Forget the Splits Focus on Mobility and Strength.

 
 

It’s heartening to see that ‘Scientists are questioning whether stretching is as essential as we think”.

Since studying Professor Stuart Mc Gill’s work on Low Back Disorders, I have changed my approach to exercise. I used to be a fan of yoga for all. However, I have come to see how a personally appropriate mix of mobility and stability supported by a strong muscular system and an understanding of how our bodies are designed to move, stand, carry, lift and pull, is essential. 

“There may be more efficient ways to improve flexibility than pulling yourself into awkward positions.
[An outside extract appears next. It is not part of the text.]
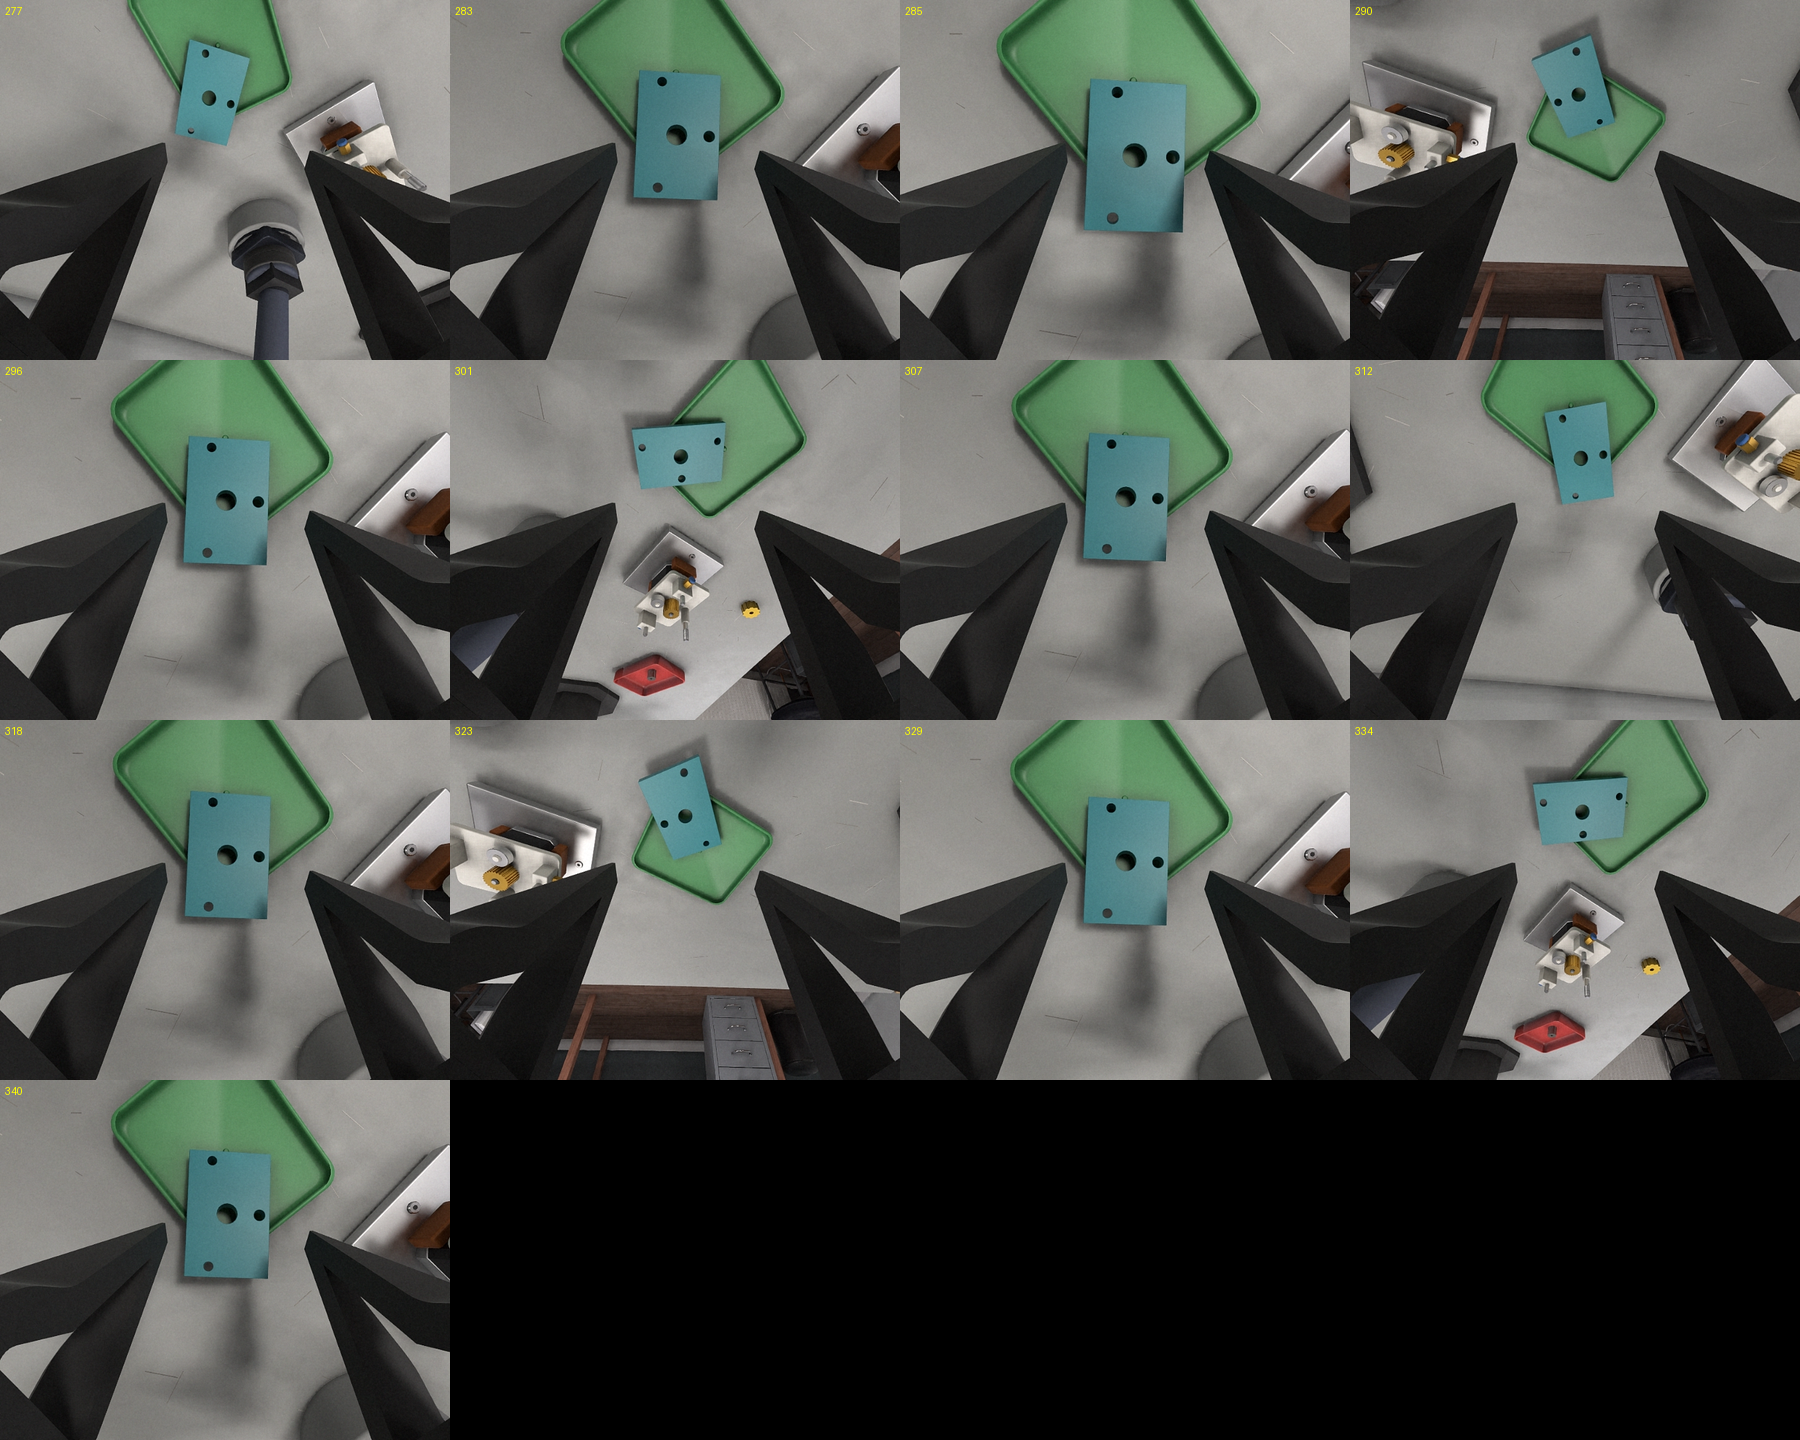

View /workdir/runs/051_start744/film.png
And for people with little time to exercise, ditching the stretches could free up time for something more effective.”

As Nuzzo says, “resistance training, you will not only improve your flexibility, but you will also improve your muscle strength and power and muscle endurance, maybe even improve cardiovascular-related outcomes so you get more bang for your buck”.

Enjoy the full article below.

Keep moving and stay strong

Ophelia

 

Is flexibility important? Why yoga may not be worth it.

Scientists are questioning whether stretching is as essential as we think.

There’s always that one person at the front of the yoga class. Leg behind her head, smiling serenely while you grunt and strain to reach your toes. Flexibility not only looks impressive, but it has long been held up as a vital ingredient of any fitness regimen. Ask anyone in a yoga class why they’re there and that will be a key goal.

But if we can’t touch our toes or contort our bodies into a convincing downward dog, should we be worried? Is flexibility really that important? And, crucially, is stretching the best way to achieve it? It turns out that even among sports scientists there is little agreement.

First, the obvious part: stretching feels good. We, and many other species of animals, spontaneously stretch after sitting or lying around for a while, a reflex called “pandiculation”, which is thought to wake up the body and prepare it for action. Remembering to stop and pandiculate every now and then is not only a good way to relieve tension, it can also prevent chronic pain such as the aches and pains you get from sitting at a keyboard all day.

“You can get elbow pain because there is always tension on the muscle,” says Markus Tilp, an exercise scientist at the University of Graz in Austria, “while the pectoralis muscle in the chest gets shorter because you always have your arms in front of you. Stretching these muscles helps.”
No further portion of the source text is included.